Budgets are often left for the end of the grant development process, before they are fully finalized and articulated. However, they should be at the forefront of the process, to make sure they are brilliant, instead of basic.
When developing a grant proposal application, the funder will make a vast number of requests for information regarding your organization and program. One of the most important elements within the application is the Project Budget and Budget Justification. Along with staying within the guidelines of the grant, which sometimes includes the maximum or minimum funding requests, cost per participant and maximum caps on administration costs and indirect, it is also important to build the budget so that the project can be effectively implemented upon award. An applicant should have a thorough understanding of the budget categories to be included in a budget. These categories include Personnel, Fringe, Travel, Supplies, Equipment, Contractual, Other, and Construction (although construction is not an allowable cost in most grants).

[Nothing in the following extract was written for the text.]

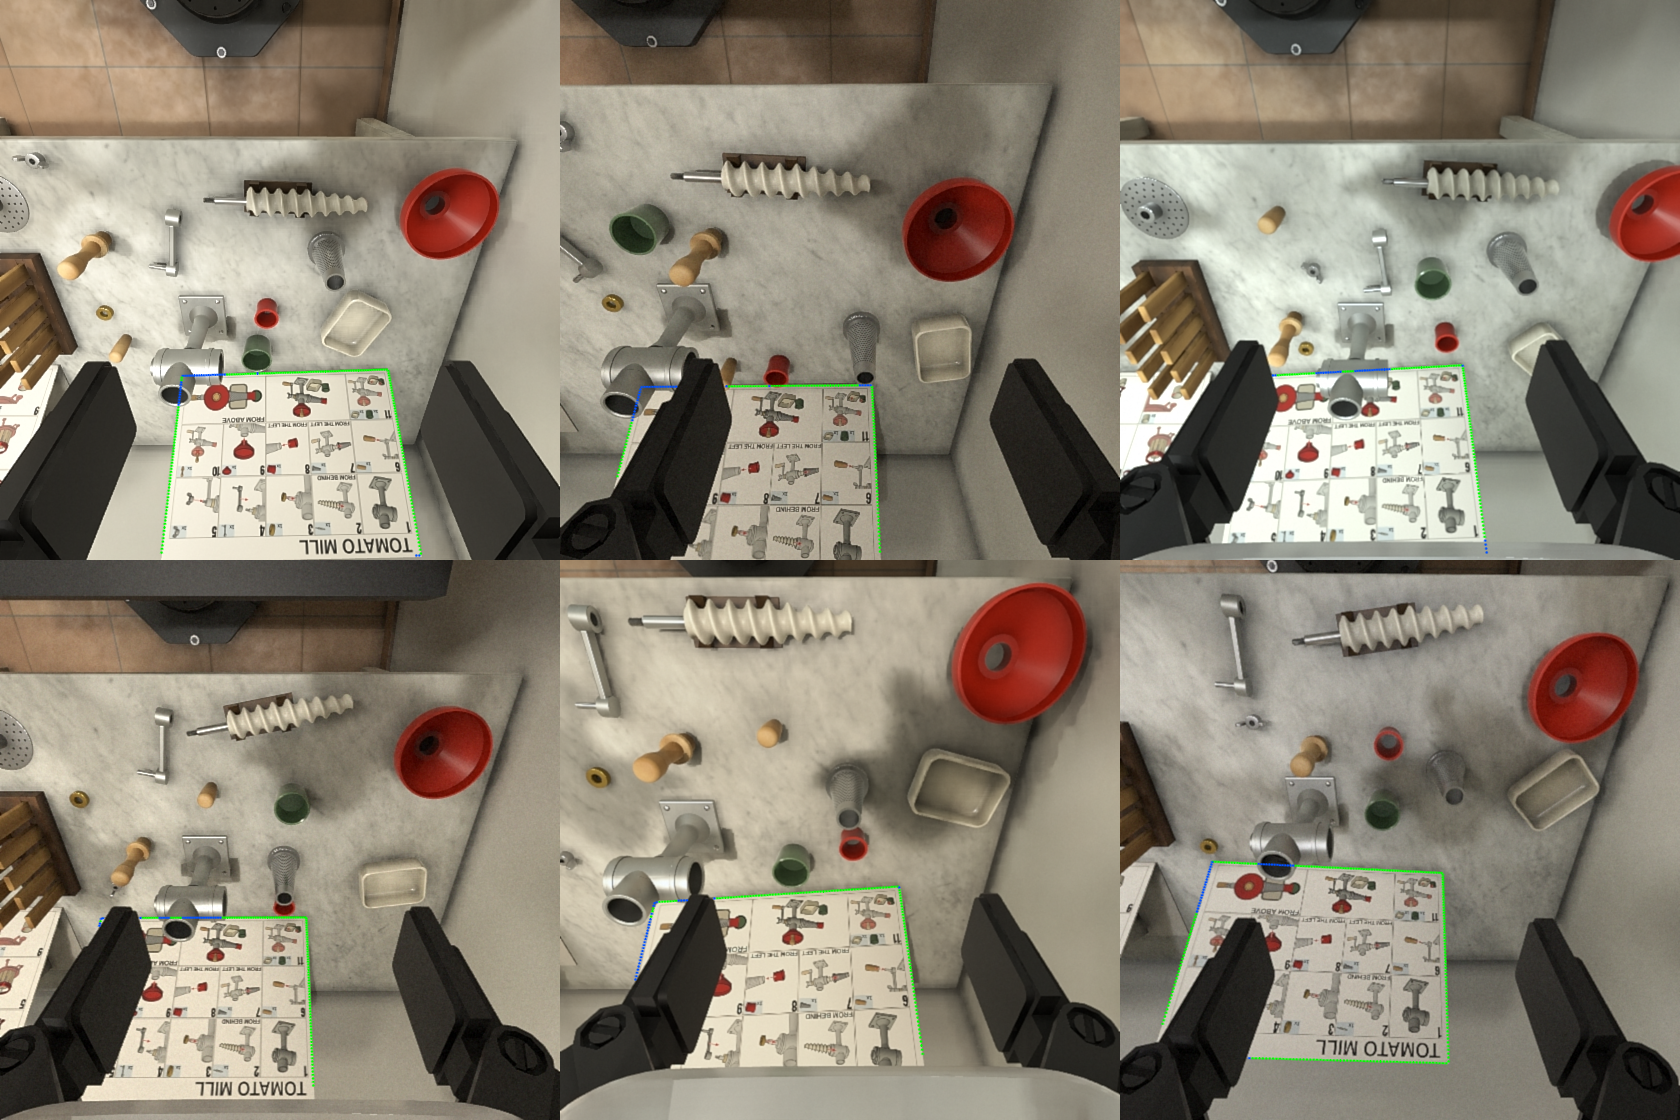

- Personnel includes wages for the staff.
- Fringe includes the insurance and benefits for the staff.
- Travel includes travel to implement the project and travel to grantee meetings.
- Supplies include necessary expendables less than $5,000 per unit needed to implement the project.
- Equipment includes anything over $5,000 per unit needed to implement the project.
- Contractual includes contractual agreements to outside vendors for products and services needed to implement the project.
- Other includes any other expense that is not categorized in the previous categories.
- Construction includes all construction costs that are needed for the project (most construction costs are not allowable expenses).
Each grant budget needs to have all expenses broken down into the smallest unit with individual line item expenses. For example: if a project requires one Project Director and two Project Coordinators, then there should be three total line items under Personnel. Each position should be broken down into the hourly wage that each individual is being compensated for. Under the Fringe category there should be three lines – one for each staff member. For Travel it should be broken down by mileage, airfare, lodging, incidentals, etc. For Supplies it should be broken down into monthly office supplies, curriculum, books, technology, etc. For Equipment it should be broken down by unit. For Contractual it should be broken down by company and then into hours or reports within the justification. For Construction it should be broken down into labor, materials, electrical, plumbing, framing, foundation, etc.
Some grants, along with having a balanced budget, also require that the applicant match a portion of their budget. A match is when the applicant is contributing a portion of the overall expenses of the grant in the form of cash or in-kind services. Some funders require that the applicant match a percentage of the requested budget, while other funders require that the applicant match a percentage of the total budget. This is very important to understand. If the budget asks you to match the total budget and you only match the requested budget, you will be under the minimum match and your grant will likely be thrown out. For example, if a funder is asking you to match 20% of the requested budget of $100,000. Then your total budget will be $120,000 with a $20,000 match and a $100,000 request. However, if the funder asks for you to match 20% of the total budget and your pre-match amount is $100,000, then your total budget is $125,000 and your match is $25,000 because 20% of $125,000 is $25,000.
Funders are very specific in the number of budget years that they want you to include. Sometimes a project can be over a three-year period, but they only want you to submit a Year One budget. Make sure to follow the instructions closely and make sure you include what the funder is requesting. It is suggested that you include a table at the end of your budget justification showing the category totals in each year, giving the funder a cheat sheet to look at (this is assuming that the funder is requesting a multi-year breakdown).
Sometimes, along with your specific costs associated with your project, there is also an indirect negotiated cost rate that needs to be factored. An Indirect Cost Rate is the negotiated rate that you, as the applicant, has negotiated with the funder to cover. Indirect costs may be either fixed or variable. Indirect costs include administration, personnel and security costs and are usually costs that are hard to identify but necessary for the implementation of the project – costs which are not directly related to production. Some indirect costs may be overhead. If your organization has not negotiated a rate with the funder you may be allowed to use the de minimis rate of 10%. Whether you use your organization’s negotiated rate or the de minimis rate, you will need to make sure that you only apply the percentage to the “Modified Total Direct Costs.” Modified Total Direct Costs (MTDC) means all direct salaries, fringe, materials and supplies, travel, and up to the first $25,000 of each subaward. MTDC excludes equipment, rental costs, tuition remission, scholarships and fellowships, participant support costs, and any subaward portion above the $25,000 threshold. Subcontracts cannot be included in the calculation. Participant Support Costs are direct costs for items such as stipends or subsistence allowances, travel allowances, and registration fees paid to or on behalf of participants or trainees (but not employees) in connection with conferences, or training projects.
Finally, remember that there is difference between a budget and a budget justification. The budget justification is the explanation of why your budget is appropriate and necessary to implement the project. It is in addition to your budget. Not only should your justification have the quantitative breakdown of all expenses, but it should also link the goals and the objectives of the project to each of the expenses.